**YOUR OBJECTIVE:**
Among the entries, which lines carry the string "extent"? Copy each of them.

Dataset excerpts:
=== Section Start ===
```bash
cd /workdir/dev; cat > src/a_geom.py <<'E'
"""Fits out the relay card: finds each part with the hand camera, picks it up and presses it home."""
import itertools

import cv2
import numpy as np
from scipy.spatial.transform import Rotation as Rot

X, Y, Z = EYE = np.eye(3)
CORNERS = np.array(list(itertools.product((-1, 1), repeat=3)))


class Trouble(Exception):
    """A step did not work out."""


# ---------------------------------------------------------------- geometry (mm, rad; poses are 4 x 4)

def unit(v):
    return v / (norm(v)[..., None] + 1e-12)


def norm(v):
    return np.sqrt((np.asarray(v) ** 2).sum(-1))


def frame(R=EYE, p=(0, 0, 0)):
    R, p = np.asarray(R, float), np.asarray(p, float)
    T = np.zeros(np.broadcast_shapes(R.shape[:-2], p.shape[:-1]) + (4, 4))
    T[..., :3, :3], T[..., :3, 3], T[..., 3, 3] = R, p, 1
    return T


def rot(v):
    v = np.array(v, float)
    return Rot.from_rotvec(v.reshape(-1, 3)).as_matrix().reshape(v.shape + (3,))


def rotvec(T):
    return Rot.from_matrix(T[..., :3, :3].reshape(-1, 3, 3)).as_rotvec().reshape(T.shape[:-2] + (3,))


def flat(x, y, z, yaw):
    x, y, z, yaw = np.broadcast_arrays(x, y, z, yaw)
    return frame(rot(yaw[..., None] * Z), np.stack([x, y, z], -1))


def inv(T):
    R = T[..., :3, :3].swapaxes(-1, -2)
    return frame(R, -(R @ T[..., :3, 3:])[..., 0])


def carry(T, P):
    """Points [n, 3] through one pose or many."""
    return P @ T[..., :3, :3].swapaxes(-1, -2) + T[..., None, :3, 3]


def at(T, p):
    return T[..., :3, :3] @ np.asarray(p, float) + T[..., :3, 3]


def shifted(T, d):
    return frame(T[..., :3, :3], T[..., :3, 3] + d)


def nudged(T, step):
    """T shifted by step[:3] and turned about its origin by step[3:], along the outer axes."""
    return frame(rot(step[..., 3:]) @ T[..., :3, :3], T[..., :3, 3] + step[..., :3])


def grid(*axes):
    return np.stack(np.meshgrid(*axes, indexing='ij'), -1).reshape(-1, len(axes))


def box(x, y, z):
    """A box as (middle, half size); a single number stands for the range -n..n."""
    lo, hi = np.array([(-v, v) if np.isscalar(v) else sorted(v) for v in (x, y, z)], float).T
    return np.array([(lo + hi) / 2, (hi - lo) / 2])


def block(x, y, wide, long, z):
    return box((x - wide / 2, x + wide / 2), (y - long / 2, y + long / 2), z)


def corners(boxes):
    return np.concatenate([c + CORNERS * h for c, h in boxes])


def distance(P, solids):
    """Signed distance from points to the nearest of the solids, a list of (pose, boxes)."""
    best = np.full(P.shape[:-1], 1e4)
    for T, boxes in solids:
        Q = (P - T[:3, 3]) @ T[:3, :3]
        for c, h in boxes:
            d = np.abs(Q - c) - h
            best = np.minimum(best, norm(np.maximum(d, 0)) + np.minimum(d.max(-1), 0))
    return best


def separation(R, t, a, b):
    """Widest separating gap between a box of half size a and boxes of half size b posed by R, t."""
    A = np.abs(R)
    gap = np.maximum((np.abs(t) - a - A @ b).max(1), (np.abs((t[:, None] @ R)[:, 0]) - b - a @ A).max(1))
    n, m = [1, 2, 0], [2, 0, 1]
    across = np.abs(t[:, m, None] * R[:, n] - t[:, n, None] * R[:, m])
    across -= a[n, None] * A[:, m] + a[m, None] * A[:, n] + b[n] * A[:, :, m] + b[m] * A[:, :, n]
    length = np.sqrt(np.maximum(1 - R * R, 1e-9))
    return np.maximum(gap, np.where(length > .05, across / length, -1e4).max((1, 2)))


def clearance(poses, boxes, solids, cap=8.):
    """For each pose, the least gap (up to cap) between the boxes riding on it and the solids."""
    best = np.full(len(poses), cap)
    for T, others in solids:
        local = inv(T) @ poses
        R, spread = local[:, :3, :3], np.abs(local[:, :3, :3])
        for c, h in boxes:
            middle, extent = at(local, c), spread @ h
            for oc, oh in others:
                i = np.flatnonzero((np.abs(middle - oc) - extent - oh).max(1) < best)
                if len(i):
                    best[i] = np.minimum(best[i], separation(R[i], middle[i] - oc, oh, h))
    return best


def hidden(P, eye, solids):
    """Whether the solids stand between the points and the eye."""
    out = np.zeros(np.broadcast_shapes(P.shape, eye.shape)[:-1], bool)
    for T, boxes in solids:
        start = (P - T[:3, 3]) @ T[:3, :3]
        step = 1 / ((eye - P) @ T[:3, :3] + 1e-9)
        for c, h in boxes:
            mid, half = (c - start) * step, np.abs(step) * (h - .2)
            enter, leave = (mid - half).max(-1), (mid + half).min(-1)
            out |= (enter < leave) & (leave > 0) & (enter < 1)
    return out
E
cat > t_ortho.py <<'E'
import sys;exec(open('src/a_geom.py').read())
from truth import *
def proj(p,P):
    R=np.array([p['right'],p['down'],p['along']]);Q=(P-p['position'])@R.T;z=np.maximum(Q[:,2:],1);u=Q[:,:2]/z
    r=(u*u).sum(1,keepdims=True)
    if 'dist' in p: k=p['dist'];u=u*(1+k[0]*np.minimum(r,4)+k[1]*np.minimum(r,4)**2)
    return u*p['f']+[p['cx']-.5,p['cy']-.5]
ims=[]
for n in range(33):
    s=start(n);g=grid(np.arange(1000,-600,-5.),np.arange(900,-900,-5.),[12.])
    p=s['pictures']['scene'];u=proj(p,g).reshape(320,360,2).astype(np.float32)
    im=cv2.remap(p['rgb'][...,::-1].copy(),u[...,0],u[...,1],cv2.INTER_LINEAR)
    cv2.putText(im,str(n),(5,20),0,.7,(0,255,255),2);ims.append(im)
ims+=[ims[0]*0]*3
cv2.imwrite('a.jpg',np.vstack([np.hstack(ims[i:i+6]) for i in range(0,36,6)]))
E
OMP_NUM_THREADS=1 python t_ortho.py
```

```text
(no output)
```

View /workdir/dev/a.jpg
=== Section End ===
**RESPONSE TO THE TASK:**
            middle, extent = at(local, c), spread @ h
                i = np.flatnonzero((np.abs(middle - oc) - extent - oh).max(1) < best)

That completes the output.